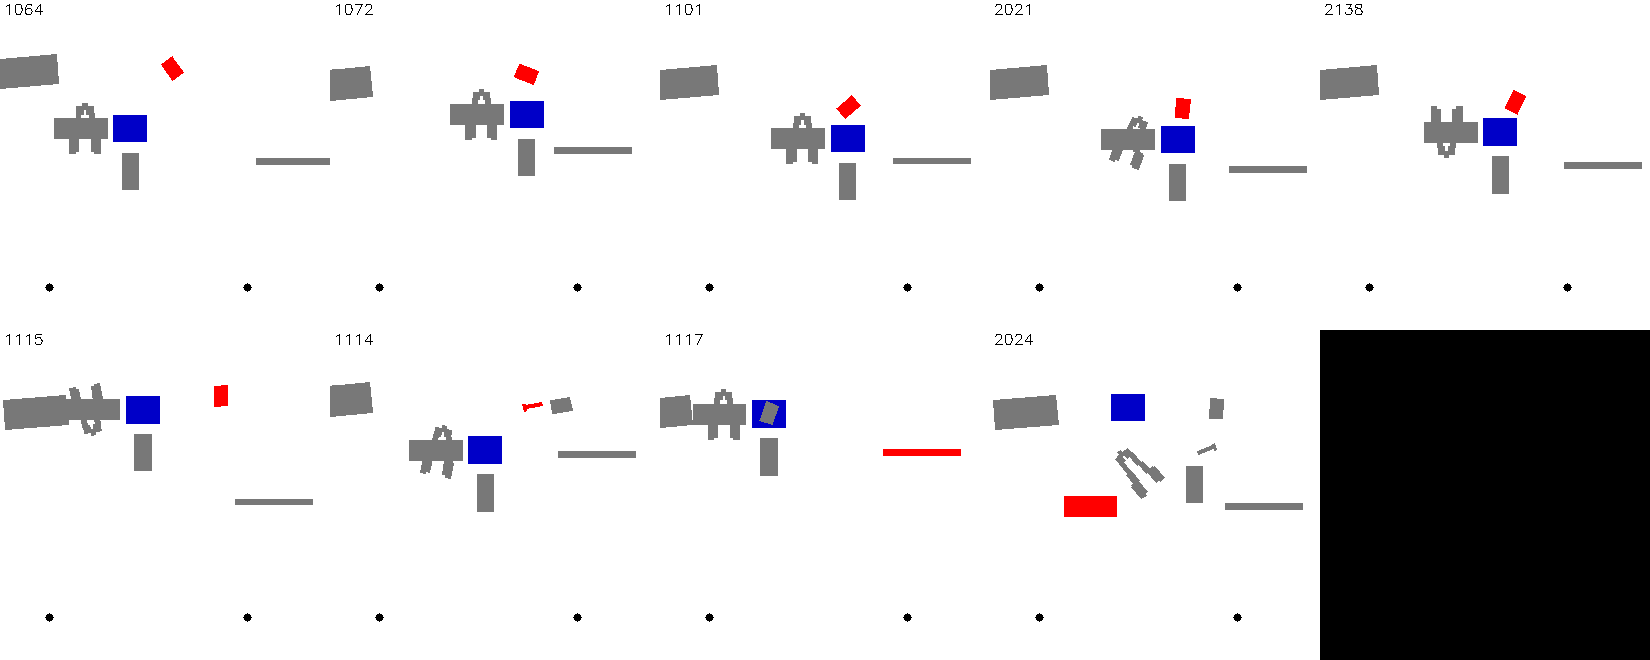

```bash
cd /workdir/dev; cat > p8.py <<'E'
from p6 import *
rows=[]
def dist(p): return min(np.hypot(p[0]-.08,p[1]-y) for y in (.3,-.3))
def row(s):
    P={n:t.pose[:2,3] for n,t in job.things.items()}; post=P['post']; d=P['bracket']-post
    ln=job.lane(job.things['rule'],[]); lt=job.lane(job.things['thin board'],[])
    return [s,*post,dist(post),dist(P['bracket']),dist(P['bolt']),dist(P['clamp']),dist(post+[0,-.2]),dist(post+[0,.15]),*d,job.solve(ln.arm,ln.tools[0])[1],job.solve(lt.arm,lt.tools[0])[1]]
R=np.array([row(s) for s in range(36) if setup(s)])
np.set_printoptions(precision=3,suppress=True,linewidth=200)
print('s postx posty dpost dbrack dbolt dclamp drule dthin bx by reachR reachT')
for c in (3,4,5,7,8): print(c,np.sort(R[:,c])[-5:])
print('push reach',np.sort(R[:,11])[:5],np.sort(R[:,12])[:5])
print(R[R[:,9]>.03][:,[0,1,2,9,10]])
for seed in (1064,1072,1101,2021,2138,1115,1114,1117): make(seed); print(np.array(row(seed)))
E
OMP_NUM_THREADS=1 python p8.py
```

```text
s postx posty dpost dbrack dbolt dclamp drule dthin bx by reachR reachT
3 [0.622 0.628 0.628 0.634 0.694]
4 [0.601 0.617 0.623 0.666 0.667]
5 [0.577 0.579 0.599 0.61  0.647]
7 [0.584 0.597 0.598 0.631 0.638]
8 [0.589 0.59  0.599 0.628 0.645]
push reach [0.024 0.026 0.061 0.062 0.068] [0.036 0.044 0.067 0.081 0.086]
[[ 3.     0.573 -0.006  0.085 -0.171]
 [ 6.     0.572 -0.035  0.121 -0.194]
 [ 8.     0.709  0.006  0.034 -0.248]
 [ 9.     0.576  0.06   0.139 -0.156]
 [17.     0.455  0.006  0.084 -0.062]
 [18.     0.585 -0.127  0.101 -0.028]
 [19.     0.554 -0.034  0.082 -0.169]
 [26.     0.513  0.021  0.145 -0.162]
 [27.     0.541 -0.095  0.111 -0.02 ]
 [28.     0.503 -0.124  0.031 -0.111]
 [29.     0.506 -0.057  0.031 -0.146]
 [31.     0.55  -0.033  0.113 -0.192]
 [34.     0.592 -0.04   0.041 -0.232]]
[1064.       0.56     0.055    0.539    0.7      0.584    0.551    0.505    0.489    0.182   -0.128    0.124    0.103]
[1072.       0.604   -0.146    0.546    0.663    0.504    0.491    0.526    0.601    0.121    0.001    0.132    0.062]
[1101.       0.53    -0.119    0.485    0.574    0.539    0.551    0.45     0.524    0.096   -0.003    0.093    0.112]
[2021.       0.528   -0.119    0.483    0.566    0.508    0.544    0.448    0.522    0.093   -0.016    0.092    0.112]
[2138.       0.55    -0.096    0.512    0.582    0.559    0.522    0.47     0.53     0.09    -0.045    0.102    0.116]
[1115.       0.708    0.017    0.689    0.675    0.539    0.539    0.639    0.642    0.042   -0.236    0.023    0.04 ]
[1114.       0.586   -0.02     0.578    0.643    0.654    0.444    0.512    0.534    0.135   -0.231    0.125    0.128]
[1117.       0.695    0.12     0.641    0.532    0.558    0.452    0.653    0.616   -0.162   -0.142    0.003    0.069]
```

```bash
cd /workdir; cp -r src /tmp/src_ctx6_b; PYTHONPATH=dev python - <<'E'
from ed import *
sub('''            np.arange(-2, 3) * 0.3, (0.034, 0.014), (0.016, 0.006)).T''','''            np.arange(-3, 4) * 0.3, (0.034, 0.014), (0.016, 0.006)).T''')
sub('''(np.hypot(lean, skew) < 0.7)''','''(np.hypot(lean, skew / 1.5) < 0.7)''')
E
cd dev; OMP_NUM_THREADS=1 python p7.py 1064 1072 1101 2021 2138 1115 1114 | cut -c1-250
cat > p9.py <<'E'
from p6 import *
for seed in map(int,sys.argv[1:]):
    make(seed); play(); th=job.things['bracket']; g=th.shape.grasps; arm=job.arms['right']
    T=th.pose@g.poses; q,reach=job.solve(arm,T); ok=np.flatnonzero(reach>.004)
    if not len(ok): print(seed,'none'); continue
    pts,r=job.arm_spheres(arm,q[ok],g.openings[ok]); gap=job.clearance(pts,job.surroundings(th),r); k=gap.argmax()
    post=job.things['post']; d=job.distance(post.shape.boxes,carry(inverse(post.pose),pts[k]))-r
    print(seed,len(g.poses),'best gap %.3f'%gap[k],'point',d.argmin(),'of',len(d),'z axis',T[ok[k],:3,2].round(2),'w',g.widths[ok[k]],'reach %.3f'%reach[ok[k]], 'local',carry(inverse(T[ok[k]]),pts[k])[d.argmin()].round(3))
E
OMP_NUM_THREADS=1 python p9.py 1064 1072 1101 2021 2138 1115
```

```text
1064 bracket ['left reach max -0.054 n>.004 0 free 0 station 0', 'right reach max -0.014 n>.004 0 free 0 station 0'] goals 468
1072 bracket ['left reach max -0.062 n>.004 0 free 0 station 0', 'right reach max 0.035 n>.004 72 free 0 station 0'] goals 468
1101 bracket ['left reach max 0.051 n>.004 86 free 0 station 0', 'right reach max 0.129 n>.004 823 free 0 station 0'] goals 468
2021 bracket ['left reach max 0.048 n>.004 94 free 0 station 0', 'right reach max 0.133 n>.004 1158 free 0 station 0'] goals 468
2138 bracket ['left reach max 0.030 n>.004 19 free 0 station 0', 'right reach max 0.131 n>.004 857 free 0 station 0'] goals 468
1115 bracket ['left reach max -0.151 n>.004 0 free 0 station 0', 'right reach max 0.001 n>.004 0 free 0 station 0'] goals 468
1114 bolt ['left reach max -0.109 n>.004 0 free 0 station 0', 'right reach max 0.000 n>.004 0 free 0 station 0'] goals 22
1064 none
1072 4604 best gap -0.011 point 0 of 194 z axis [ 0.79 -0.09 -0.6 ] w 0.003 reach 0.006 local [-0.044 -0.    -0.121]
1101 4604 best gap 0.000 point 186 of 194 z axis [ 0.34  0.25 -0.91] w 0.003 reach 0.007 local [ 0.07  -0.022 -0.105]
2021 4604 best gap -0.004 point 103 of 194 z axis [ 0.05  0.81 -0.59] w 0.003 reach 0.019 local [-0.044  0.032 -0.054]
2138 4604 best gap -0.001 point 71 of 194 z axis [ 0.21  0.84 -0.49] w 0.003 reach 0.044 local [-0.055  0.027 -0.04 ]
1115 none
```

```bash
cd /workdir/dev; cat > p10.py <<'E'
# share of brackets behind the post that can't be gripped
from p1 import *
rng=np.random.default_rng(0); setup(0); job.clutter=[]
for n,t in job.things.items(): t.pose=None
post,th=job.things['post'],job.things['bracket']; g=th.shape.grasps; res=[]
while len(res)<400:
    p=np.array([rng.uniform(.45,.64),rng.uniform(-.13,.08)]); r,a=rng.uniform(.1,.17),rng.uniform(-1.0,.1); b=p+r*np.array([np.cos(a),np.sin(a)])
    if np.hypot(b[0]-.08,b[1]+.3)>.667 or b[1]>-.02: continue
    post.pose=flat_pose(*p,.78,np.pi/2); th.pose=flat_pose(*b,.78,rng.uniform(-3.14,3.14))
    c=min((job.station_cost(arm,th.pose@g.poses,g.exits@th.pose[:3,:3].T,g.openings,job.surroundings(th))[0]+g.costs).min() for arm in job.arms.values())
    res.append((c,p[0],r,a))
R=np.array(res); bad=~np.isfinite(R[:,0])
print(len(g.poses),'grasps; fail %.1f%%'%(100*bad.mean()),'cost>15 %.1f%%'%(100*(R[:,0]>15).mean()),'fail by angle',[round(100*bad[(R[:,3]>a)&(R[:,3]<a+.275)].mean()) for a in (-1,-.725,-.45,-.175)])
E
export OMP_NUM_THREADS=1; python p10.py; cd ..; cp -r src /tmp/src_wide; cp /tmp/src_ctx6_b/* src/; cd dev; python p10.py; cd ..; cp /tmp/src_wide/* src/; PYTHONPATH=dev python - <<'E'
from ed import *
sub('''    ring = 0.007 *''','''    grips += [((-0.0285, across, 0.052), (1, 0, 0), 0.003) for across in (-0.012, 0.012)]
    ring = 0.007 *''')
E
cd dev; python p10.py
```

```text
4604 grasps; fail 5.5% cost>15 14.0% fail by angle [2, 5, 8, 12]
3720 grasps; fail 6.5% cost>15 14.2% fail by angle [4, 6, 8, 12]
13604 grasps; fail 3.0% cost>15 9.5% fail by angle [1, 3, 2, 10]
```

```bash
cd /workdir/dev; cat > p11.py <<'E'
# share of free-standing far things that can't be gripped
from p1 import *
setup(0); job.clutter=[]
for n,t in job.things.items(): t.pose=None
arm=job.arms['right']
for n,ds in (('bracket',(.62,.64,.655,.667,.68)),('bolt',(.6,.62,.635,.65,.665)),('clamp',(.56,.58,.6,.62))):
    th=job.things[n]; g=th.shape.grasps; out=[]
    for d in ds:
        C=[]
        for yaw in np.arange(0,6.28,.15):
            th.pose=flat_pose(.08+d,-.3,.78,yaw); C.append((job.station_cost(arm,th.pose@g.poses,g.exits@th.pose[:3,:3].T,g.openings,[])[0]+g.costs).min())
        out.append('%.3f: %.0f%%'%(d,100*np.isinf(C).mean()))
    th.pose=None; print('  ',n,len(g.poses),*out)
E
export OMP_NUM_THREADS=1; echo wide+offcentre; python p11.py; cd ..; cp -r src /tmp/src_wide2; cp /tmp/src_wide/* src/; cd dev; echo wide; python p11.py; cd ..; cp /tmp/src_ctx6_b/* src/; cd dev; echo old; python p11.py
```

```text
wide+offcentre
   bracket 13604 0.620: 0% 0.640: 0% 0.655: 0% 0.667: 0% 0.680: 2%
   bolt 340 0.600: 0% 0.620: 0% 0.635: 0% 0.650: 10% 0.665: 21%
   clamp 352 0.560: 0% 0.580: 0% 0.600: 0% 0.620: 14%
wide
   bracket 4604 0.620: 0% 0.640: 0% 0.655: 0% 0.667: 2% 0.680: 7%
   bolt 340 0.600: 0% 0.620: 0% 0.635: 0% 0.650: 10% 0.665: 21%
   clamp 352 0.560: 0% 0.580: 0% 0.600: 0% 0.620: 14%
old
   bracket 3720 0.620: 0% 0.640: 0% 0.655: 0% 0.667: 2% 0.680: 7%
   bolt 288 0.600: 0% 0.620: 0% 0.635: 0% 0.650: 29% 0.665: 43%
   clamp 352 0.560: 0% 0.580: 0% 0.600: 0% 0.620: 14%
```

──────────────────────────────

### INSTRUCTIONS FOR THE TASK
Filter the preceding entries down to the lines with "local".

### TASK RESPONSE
    print(seed,len(g.poses),'best gap %.3f'%gap[k],'point',d.argmin(),'of',len(d),'z axis',T[ok[k],:3,2].round(2),'w',g.widths[ok[k]],'reach %.3f'%reach[ok[k]], 'local',carry(inverse(T[ok[k]]),pts[k])[d.argmin()].round(3))
1072 4604 best gap -0.011 point 0 of 194 z axis [ 0.79 -0.09 -0.6 ] w 0.003 reach 0.006 local [-0.044 -0.    -0.121]
1101 4604 best gap 0.000 point 186 of 194 z axis [ 0.34  0.25 -0.91] w 0.003 reach 0.007 local [ 0.07  -0.022 -0.105]
2021 4604 best gap -0.004 point 103 of 194 z axis [ 0.05  0.81 -0.59] w 0.003 reach 0.019 local [-0.044  0.032 -0.054]
2138 4604 best gap -0.001 point 71 of 194 z axis [ 0.21  0.84 -0.49] w 0.003 reach 0.044 local [-0.055  0.027 -0.04 ]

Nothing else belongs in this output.